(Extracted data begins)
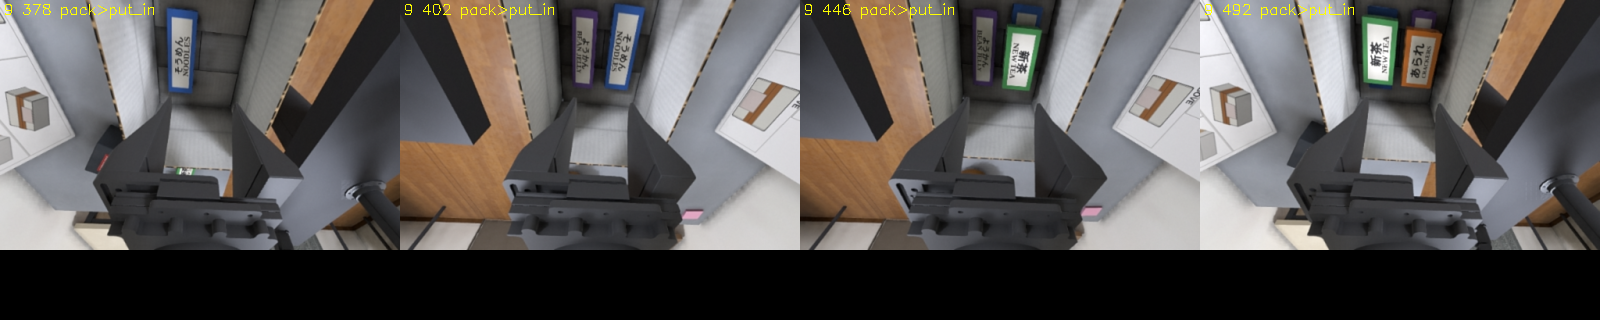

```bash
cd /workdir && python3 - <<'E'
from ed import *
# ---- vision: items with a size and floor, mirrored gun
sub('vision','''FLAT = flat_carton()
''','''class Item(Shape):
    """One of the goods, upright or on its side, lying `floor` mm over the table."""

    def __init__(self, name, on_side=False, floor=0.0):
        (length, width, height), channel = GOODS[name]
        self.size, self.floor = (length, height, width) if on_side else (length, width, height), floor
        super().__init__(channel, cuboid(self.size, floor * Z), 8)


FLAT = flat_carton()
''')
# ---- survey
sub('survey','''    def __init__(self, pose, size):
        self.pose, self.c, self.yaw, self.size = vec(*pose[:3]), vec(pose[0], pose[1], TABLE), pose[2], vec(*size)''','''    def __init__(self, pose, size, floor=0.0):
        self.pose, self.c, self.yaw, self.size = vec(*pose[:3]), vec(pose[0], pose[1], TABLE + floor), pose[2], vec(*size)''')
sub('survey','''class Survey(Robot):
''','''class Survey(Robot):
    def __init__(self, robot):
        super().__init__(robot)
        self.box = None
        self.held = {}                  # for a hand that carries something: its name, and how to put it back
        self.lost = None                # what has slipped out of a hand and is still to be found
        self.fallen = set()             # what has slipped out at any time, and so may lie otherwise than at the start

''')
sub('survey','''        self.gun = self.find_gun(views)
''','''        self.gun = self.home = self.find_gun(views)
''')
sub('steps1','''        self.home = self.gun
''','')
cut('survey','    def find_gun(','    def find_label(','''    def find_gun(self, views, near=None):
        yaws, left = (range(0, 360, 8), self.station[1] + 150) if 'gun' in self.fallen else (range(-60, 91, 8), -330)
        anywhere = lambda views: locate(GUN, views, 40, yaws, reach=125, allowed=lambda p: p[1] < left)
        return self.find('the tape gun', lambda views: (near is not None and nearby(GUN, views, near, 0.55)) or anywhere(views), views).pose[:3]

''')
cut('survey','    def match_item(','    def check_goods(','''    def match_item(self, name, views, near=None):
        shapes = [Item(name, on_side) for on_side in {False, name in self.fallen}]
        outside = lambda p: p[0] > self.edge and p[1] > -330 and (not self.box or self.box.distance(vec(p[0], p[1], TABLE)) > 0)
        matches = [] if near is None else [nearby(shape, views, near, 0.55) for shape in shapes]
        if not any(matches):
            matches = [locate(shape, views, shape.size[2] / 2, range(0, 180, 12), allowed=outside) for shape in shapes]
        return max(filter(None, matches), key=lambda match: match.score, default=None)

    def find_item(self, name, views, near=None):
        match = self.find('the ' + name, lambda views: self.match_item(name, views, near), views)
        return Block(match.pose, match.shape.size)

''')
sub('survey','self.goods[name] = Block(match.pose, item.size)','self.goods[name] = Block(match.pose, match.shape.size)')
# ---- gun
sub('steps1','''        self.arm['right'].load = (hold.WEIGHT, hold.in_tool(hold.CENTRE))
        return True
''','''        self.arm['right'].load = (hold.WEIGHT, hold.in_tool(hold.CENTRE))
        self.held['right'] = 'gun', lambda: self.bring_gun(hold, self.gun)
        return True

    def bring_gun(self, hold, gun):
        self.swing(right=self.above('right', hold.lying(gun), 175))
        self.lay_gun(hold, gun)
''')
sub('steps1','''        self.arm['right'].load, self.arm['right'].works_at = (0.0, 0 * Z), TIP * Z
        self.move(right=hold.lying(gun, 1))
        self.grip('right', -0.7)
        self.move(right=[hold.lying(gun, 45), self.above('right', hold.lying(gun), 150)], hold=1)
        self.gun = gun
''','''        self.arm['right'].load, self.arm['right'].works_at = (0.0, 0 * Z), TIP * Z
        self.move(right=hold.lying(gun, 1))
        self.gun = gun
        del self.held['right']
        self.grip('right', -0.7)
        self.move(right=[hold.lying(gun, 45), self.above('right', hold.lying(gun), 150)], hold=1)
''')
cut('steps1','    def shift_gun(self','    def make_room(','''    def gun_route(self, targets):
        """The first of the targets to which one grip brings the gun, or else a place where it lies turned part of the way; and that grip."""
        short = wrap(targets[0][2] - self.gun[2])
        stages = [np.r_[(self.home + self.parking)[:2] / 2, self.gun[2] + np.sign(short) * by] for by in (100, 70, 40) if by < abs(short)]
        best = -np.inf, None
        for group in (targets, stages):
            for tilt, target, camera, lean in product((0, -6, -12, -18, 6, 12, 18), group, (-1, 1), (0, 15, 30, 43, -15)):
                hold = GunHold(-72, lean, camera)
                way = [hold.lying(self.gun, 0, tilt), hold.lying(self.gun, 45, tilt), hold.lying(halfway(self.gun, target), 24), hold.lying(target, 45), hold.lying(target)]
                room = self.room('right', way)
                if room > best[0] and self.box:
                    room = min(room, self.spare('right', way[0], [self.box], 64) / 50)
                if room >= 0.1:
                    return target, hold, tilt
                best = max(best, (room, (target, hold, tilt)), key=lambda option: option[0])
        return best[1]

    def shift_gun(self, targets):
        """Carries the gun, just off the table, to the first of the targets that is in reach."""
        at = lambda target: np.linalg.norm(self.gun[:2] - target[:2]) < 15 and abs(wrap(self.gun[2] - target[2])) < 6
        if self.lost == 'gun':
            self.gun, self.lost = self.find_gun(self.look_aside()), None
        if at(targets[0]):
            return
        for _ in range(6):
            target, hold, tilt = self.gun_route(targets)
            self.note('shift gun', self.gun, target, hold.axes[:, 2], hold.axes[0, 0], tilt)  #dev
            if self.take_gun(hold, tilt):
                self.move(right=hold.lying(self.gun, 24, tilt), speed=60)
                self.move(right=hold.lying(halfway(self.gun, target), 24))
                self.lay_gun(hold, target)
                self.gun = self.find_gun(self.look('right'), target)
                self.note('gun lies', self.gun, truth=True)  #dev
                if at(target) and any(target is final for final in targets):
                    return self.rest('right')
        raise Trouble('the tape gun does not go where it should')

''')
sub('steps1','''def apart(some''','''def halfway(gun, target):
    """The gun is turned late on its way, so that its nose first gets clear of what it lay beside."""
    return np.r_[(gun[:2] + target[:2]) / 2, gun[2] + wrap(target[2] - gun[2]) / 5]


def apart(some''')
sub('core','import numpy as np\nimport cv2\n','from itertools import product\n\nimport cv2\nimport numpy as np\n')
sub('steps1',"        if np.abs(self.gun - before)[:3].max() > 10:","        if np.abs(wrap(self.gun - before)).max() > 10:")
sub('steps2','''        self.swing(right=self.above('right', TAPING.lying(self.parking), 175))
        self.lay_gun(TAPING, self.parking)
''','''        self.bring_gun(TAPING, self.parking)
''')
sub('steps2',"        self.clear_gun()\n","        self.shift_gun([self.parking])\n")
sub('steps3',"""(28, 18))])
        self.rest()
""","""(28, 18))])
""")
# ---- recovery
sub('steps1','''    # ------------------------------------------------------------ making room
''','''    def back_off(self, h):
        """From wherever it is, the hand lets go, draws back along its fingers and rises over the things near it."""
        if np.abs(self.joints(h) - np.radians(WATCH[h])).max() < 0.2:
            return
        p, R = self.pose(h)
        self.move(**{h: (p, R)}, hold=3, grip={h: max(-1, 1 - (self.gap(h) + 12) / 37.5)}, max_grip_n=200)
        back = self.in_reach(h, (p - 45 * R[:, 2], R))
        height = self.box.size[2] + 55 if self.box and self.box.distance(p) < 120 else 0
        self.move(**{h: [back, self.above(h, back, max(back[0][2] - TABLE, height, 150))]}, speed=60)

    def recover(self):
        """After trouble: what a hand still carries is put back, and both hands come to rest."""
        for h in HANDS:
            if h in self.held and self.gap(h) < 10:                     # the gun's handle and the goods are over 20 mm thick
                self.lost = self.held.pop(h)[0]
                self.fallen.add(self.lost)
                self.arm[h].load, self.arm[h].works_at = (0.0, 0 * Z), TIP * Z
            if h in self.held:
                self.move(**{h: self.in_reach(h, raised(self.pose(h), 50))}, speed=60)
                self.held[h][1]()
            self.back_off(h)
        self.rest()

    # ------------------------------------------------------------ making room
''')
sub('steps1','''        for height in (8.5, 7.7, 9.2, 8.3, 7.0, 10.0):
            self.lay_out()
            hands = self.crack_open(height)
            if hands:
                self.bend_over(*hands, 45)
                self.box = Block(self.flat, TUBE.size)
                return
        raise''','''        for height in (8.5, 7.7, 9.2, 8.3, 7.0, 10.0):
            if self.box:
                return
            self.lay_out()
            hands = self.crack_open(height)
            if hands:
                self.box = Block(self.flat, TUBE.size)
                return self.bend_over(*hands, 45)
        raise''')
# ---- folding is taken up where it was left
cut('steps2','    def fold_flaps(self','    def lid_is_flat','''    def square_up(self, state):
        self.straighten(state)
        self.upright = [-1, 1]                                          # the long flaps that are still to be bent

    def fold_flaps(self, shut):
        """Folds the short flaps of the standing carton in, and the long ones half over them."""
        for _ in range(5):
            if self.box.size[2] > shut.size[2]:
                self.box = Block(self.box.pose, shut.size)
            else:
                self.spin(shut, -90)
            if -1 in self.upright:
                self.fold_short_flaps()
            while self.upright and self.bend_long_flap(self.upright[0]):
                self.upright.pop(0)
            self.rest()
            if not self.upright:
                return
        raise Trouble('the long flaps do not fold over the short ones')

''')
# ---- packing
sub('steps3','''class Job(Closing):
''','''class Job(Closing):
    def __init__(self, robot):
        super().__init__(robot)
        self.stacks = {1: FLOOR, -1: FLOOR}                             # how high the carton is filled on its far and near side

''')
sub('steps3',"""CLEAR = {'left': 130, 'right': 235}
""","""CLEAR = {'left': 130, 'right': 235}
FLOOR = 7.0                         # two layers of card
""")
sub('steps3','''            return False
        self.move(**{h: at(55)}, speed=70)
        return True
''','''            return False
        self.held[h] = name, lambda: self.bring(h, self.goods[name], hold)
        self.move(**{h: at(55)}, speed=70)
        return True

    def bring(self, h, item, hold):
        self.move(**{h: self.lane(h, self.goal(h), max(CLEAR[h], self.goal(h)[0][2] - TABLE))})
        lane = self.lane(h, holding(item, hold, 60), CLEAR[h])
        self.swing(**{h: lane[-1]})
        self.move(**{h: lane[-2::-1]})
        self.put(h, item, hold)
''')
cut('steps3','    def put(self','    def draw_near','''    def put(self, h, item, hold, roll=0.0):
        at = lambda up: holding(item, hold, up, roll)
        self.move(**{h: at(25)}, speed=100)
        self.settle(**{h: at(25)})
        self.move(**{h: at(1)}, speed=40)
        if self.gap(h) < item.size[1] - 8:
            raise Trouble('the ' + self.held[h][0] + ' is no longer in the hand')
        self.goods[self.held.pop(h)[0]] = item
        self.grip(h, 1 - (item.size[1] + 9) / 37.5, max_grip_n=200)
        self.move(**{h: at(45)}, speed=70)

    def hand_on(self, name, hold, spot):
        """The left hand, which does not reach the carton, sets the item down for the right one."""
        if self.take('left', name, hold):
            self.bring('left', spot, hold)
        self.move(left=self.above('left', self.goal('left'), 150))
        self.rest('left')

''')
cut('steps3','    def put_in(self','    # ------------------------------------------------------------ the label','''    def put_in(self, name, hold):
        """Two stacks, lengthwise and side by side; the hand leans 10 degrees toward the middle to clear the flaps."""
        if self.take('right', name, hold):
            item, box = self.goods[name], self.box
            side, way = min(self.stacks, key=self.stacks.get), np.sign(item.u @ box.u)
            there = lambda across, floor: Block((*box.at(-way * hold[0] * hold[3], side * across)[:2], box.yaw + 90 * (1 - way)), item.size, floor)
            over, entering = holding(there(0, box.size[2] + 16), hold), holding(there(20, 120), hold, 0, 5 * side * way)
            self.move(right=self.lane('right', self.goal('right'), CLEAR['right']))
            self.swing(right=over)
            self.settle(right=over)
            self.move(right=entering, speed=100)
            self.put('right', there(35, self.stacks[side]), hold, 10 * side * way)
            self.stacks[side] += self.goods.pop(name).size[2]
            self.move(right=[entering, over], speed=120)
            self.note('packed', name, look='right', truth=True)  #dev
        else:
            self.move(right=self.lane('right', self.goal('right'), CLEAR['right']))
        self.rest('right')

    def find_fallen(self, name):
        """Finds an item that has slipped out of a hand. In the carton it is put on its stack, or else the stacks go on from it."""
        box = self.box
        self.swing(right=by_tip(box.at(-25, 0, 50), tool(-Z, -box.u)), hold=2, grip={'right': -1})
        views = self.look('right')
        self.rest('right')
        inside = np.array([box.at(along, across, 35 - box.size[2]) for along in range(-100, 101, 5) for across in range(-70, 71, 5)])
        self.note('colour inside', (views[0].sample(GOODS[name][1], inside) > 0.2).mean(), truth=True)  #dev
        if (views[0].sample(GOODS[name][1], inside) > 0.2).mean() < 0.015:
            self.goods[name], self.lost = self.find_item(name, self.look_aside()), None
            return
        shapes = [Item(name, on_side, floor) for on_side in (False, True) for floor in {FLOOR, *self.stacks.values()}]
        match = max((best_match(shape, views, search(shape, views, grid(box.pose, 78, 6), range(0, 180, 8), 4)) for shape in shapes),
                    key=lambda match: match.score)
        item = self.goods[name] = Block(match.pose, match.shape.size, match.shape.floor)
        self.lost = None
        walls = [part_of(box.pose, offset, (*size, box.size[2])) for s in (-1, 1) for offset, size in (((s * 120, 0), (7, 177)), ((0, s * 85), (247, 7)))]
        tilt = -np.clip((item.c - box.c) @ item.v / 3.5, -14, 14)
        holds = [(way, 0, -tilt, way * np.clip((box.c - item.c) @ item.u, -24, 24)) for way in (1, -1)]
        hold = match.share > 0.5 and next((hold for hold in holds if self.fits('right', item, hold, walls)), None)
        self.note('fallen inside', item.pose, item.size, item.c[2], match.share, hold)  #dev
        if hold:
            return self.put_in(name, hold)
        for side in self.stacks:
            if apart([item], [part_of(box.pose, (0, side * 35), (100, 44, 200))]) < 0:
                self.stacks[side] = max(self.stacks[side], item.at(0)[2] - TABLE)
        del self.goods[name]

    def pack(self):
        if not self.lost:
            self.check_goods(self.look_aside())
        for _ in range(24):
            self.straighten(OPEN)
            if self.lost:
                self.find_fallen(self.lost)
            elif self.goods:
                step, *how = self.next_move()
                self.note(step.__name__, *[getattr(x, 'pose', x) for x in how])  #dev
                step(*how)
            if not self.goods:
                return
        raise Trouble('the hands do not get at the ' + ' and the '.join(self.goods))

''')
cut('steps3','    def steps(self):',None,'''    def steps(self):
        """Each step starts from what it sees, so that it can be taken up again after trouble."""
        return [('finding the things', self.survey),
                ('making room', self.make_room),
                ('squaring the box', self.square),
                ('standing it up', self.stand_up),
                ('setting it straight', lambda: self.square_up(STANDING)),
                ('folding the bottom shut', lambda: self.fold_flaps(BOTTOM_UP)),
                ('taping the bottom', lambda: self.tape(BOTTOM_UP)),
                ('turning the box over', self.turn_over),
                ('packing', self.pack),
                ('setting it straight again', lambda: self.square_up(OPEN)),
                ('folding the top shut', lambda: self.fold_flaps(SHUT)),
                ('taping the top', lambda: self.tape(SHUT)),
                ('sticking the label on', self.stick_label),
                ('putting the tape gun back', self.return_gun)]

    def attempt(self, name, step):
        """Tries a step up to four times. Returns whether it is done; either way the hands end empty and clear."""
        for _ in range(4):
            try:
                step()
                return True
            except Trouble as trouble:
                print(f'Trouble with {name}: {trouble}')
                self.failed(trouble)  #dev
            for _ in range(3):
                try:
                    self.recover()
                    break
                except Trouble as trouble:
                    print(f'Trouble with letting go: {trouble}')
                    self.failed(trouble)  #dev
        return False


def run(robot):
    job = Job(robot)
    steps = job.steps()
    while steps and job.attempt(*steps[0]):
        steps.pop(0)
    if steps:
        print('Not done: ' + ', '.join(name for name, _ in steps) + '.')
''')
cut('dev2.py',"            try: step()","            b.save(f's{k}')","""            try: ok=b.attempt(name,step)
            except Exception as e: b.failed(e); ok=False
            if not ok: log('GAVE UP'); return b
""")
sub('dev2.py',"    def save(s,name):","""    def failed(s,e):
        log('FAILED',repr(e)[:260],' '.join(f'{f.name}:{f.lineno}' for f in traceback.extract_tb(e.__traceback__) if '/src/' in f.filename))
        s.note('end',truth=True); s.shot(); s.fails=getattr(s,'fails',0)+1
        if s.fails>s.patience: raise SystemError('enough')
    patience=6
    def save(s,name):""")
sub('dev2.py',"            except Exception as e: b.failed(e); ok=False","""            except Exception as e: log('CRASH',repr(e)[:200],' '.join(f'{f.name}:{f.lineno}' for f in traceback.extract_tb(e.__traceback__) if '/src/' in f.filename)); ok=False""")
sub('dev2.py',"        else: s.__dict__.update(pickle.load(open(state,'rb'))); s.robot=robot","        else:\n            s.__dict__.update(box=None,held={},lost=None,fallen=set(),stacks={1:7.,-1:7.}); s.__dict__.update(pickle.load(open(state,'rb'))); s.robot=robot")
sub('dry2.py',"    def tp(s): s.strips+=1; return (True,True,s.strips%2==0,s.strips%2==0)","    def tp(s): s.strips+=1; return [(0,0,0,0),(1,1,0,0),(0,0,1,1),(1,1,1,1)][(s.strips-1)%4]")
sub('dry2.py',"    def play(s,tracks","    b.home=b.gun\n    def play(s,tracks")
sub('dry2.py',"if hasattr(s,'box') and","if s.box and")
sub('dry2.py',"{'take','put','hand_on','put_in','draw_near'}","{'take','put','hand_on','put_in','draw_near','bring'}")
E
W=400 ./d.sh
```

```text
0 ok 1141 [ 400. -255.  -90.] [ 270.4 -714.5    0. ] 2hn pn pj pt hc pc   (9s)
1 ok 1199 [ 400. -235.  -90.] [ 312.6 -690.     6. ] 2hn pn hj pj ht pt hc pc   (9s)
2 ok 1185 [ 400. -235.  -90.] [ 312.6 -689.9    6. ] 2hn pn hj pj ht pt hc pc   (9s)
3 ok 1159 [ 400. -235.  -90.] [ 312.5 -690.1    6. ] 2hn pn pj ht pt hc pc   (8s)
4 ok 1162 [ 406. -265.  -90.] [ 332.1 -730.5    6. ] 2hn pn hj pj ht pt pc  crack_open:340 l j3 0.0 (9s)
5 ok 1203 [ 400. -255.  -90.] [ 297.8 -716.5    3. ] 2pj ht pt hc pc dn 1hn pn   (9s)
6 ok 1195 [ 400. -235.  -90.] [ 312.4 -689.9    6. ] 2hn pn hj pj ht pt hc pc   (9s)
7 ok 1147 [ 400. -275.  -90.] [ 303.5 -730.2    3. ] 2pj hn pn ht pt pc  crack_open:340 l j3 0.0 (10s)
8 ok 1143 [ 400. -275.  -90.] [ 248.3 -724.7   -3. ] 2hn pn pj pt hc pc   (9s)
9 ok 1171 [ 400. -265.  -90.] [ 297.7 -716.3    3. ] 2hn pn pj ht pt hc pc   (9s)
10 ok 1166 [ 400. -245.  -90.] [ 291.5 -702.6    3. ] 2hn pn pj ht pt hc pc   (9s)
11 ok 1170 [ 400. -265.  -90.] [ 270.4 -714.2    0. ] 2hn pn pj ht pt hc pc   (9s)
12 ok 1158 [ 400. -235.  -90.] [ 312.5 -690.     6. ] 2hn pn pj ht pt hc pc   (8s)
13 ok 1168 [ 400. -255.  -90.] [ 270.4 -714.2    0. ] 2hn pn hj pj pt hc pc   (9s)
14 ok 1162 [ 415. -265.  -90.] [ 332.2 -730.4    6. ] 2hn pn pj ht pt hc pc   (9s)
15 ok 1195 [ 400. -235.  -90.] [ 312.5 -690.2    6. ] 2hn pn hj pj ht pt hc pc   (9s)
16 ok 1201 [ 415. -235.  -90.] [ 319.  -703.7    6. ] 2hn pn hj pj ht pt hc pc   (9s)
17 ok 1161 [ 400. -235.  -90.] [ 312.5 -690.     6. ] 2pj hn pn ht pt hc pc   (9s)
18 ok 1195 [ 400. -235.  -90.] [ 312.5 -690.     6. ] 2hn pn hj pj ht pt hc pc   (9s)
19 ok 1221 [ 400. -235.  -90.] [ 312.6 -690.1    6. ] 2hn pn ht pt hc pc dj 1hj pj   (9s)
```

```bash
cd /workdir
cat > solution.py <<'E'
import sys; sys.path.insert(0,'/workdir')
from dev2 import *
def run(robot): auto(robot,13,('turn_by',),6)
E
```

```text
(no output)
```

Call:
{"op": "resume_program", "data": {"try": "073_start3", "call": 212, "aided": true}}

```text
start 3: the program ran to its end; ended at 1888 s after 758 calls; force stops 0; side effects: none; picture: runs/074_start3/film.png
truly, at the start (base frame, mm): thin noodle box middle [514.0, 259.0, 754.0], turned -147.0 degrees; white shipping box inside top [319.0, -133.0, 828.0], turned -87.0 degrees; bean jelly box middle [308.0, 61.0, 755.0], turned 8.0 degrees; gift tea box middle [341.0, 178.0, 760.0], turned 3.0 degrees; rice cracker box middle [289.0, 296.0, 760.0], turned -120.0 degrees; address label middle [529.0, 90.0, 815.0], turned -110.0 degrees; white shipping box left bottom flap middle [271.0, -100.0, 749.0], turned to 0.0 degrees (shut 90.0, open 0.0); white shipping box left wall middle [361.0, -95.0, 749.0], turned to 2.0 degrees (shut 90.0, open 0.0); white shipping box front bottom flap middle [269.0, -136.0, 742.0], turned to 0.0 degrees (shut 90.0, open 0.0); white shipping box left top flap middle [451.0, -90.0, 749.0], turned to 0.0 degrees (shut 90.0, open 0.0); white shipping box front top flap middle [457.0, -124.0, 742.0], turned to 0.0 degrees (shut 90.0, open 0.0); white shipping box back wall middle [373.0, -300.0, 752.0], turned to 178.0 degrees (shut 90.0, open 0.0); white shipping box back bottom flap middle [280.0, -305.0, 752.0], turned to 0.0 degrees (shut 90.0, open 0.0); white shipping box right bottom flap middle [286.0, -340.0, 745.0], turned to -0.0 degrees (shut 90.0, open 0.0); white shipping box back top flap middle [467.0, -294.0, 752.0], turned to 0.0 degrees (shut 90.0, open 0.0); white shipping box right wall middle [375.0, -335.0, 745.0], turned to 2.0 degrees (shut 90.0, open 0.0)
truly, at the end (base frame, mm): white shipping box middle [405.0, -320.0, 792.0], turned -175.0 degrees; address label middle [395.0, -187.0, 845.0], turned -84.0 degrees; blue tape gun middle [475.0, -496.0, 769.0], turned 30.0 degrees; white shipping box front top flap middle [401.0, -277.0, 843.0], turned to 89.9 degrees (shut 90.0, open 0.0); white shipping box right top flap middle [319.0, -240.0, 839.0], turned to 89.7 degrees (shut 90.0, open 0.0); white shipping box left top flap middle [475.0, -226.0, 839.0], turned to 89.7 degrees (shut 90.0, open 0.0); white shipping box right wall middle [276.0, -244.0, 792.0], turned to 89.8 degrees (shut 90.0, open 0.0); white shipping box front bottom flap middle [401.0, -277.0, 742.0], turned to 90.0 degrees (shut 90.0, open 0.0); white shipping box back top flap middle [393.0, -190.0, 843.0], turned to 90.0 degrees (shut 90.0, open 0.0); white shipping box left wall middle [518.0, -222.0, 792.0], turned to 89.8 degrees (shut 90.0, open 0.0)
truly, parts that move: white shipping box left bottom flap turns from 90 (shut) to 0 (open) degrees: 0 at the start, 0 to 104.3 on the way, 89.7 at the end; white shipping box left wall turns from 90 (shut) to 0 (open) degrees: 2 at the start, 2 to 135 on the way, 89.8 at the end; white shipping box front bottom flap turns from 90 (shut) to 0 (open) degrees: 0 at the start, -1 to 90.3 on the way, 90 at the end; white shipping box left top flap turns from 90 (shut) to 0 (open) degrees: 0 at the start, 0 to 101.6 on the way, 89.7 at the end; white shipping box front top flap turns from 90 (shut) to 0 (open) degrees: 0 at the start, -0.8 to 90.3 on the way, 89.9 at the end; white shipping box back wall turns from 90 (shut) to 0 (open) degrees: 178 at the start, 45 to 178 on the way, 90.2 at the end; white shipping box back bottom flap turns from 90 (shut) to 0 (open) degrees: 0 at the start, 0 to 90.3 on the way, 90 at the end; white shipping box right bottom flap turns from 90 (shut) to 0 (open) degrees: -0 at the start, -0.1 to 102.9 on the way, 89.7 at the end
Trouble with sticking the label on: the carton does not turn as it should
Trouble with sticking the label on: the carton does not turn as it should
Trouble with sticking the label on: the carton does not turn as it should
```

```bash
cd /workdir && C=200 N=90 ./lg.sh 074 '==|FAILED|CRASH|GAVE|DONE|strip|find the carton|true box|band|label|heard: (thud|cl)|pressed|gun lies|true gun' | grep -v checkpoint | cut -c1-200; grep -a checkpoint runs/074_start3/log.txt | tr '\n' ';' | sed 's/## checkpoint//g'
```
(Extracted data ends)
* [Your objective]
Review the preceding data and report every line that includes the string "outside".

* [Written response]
        outside = lambda p: p[0] > self.edge and p[1] > -330 and (not self.box or self.box.distance(vec(p[0], p[1], TABLE)) > 0)
            matches = [locate(shape, views, shape.size[2] / 2, range(0, 180, 12), allowed=outside) for shape in shapes]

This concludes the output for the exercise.